World Trade Center to anchor 41-acre project in Globeville, abandoning previous plans in RiNo

A massive development just north of downtown Denver has found its anchor.

The World Trade Center Denver has selected the 41-acre Fox Park project in Globeville for its new global campus, the organization’s president and CEO, Karen Gerwitz, told Denver Business Journal in an exclusive interview Wednesday.

The move marks an abrupt change of plans for WTC, which for years had been planning to open its new Denver campus in the River North Art District. The organization had been working with developers Golub & Co. and Formativ on an office and hotel project near the 38th & Blake light rail station, but Gerwitz told DBJ that Covid-related delays, combined with changes to the project’s scope, prompted WTC to begin looking elsewhere.

Gerwitz soon turned to Fox Park, a mixed-use development that’s being planned at 4400 Fox St., near interstates 25 and 70.

In 2019, Vita Fox North LP, a partnership between Indianapolis-based Pure Development and Mexico City-based Interland, paid $56.5 million for the 41-acre site, which had been rezoned the previous year to allow for residential and mixed-use development up to 12 stories. Pure Development subsequently submitted plans to the City that proposed more than 2.2 million square feet of mixed-use space in the project’s first phase, all of which would be connected by 14 acres of parks and open space.

In late 2020, leaders with the City of Denver introduced Gerwitz to Jose Carredano, managing partner of placemaking for Pure Development, along with other members of the development team. The two sides were then able to reach an agreement within a matter of months.

Gerwitz said the opportunity at Fox Park represented “exactly the scale and scope” that she had been hoping for in 2016, when WTC announced that it would be moving out of downtown Denver and pursuing a new campus in RiNo. Fox Park will now feature a 600,000-square-foot World Trade Center Denver Complex that will combine office space with a vast range of uses, including a cultural center, International Exhibit Hall, a boutique hotel, performing arts theater, a conference center, global and local restaurants, retail, fitness center, maker space and art galleries.

The WTC’s complex will be part of an adaptive reuse of a vacant industrial building that previously served as the home of The Denver Post’s printing press. It will be located directly adjacent to Fox Square, an open-air plaza that will function as the centerpiece of the development.

“The World Trade Center’s brand is one that really can bring a project of this magnitude — 41 acres — to life,” Gerwitz told DBJ. “You look around the world at different World Trade Centers, and you see that there are huge multi-use complexes. Denver is ready for something like this, where we can really claim our spot as a global city. When you have an active World Trade Center that’s very visible and accessible to everyone, from students to large multinationals, to immigrants, to community members, then you actually start to personify Denver as a global city. And that’s exactly what we’re hoping to do.”

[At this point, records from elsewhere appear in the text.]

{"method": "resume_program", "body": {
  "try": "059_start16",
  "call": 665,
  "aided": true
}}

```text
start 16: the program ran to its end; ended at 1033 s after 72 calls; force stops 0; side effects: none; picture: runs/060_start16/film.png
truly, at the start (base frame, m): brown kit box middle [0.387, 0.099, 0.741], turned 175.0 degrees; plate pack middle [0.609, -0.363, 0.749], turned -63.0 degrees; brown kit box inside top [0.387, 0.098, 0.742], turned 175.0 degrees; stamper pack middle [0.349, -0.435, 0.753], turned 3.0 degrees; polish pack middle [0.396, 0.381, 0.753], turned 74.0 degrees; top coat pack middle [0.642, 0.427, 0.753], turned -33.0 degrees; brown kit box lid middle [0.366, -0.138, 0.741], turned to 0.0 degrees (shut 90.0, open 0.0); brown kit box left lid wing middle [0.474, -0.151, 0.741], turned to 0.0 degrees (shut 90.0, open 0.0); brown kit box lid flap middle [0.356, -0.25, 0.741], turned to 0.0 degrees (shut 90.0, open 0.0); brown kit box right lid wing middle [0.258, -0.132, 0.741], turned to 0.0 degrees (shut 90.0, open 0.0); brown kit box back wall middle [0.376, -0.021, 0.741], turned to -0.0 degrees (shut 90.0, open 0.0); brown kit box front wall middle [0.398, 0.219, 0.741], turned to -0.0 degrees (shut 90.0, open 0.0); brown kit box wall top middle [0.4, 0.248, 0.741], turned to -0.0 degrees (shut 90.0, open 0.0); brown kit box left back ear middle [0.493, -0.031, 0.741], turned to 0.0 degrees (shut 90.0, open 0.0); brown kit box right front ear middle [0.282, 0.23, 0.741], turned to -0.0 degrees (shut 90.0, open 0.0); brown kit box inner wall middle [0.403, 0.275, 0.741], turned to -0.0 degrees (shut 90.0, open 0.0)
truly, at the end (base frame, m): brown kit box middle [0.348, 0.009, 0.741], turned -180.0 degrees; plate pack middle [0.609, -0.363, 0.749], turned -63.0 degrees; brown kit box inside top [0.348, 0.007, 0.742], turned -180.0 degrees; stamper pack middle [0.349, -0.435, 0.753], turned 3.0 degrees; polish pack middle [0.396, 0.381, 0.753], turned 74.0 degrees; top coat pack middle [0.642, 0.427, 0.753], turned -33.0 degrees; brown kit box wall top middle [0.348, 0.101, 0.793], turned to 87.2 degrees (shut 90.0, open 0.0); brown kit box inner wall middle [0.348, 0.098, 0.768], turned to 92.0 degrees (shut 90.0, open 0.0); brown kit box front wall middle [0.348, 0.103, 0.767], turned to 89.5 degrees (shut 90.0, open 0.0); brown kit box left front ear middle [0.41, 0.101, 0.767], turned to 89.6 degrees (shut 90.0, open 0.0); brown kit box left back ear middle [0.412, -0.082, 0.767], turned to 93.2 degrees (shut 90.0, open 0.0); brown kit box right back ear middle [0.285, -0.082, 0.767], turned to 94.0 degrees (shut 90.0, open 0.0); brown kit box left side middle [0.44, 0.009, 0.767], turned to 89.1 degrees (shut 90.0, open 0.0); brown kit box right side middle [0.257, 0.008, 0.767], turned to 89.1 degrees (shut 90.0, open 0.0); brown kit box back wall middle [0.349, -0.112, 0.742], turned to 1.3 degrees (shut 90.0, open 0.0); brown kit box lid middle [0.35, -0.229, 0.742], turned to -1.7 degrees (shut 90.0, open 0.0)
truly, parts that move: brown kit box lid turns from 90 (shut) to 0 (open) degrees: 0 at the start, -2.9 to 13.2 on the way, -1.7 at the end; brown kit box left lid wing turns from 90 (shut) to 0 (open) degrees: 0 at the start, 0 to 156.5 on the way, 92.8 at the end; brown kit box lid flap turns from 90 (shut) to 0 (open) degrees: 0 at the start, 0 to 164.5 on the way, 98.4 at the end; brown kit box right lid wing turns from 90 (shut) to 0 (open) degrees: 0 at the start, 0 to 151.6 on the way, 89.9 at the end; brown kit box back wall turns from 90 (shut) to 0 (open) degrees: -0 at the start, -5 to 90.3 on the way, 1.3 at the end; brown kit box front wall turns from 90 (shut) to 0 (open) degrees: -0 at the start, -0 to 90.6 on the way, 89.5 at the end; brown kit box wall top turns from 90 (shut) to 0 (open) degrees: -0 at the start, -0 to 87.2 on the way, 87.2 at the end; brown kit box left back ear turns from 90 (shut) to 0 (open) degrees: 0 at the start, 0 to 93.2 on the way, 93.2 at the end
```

Pure Development partnered with Tryba Architects to craft the mixed-use vision for Fox Park. With WTC on board, the development team gains a key partner as it seeks to attract other tenants and build out the remainder of the project.

“We always envisioned this exciting development to be an authentic, placemaking experience, which celebrates diversity in this great community,” Carredano told DBJ. “Having the World Trade Center anchor this project brings that vision to life, and we couldn’t be more pleased with our partnership.”

WTC counts more than 300 companies among its local membership, and the new complex will offer a physical space for them to gather, Gerwitz said. She said the decision to walk away from the RiNo project was “tough,” but said there were no hard feelings.

“If I had met Jose in 2016, if he were here and he had this project, and this was one of the options, this would have been our choice,” Gerwitz said. “It just wasn’t presented to me at the time. This was not an easy decision, but it was an obvious decision.”

A Formativ spokesperson told DBJ in an email that the company, along with Golub, remains committed to the planned office development in RiNo, and said leasing discussions are underway with Newmark, which will be marketing the building.

“Formativ and Golub are excited for the World Trade Center Denver organization and the announcement of their new home at Fox Park,” the statement from Formativ reads. “We understand that project delays due to the Covid pandemic created a timeline that does not align with the organization’s need for a more immediate home. We wish them all the best and look forward to celebrating the opening of their new headquarters.”

The spokesperson declined to comment further.

Carredano said the development team is currently applying for tax-increment financing for the project. WTC’s campus is expected to break ground in the second half of 2021, and begin opening in phases in the fourth quarter of 2022.